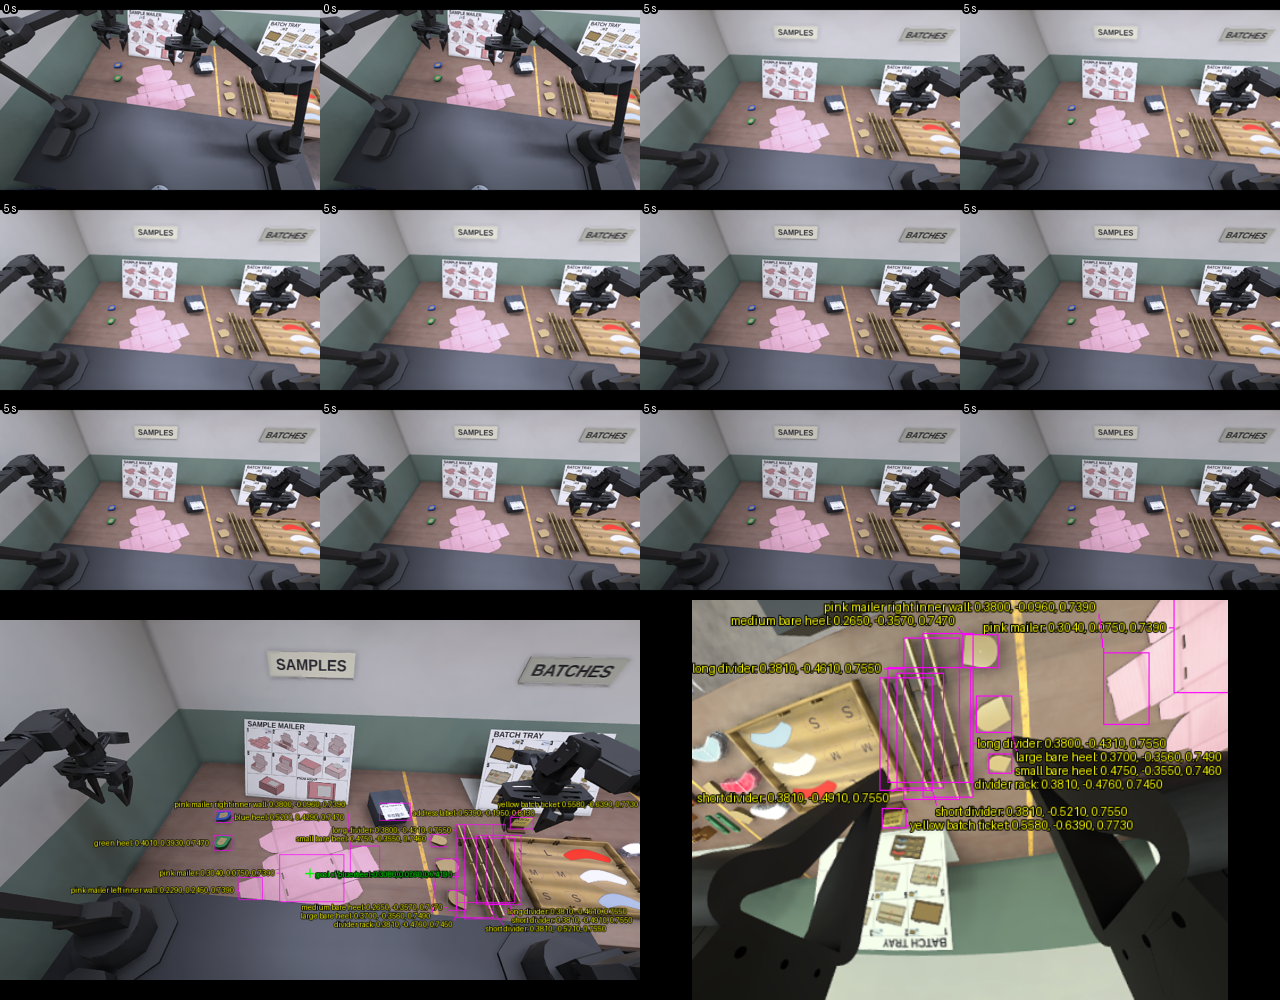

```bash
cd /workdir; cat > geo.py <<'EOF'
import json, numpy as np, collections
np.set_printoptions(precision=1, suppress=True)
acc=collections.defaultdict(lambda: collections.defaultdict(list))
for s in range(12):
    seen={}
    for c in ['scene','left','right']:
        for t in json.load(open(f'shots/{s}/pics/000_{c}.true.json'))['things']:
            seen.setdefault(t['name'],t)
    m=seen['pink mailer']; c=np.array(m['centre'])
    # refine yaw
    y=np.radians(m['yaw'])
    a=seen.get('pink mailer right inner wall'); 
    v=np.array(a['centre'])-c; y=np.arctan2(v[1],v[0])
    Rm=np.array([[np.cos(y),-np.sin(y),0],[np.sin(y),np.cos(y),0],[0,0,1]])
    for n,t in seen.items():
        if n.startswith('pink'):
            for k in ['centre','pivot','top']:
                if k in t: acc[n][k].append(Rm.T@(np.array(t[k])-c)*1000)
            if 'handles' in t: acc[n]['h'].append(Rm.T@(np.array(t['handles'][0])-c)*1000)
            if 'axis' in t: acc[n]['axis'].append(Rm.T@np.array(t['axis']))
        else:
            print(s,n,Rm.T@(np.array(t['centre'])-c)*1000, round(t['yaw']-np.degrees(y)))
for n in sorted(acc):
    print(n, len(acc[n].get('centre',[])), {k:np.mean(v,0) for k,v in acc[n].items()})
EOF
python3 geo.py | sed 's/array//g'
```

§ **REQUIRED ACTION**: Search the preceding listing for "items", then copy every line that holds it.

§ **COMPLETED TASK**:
    for n,t in seen.items():
    print(n, len(acc[n].get('centre',[])), {k:np.mean(v,0) for k,v in acc[n].items()})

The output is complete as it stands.